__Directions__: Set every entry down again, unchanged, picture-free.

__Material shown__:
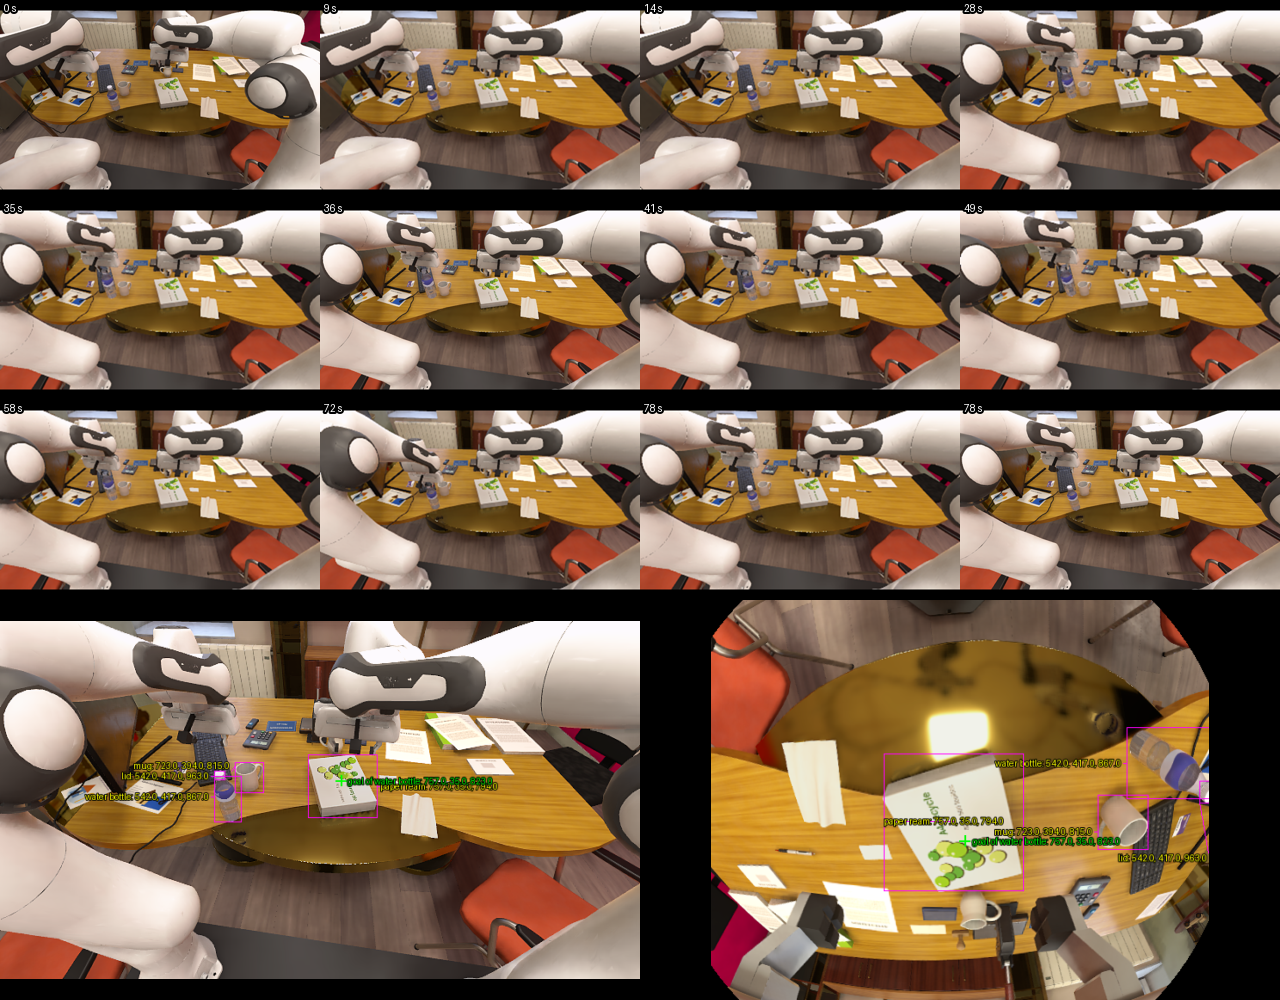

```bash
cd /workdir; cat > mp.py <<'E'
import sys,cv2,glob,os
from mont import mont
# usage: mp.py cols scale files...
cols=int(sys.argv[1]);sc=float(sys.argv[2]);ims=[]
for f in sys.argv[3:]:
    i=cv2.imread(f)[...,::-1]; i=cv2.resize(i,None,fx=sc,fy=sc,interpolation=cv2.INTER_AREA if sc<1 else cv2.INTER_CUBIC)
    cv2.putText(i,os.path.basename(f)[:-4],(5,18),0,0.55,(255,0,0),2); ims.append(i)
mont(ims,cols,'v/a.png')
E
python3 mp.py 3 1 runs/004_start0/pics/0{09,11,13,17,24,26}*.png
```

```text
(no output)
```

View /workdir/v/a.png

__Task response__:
```bash
cd /workdir; cat > mp.py <<'E'
import sys,cv2,glob,os
from mont import mont
# usage: mp.py cols scale files...
cols=int(sys.argv[1]);sc=float(sys.argv[2]);ims=[]
for f in sys.argv[3:]:
    i=cv2.imread(f)[...,::-1]; i=cv2.resize(i,None,fx=sc,fy=sc,interpolation=cv2.INTER_AREA if sc<1 else cv2.INTER_CUBIC)
    cv2.putText(i,os.path.basename(f)[:-4],(5,18),0,0.55,(255,0,0),2); ims.append(i)
mont(ims,cols,'v/a.png')
E
python3 mp.py 3 1 runs/004_start0/pics/0{09,11,13,17,24,26}*.png
```

```text
(no output)
```

View /workdir/v/a.png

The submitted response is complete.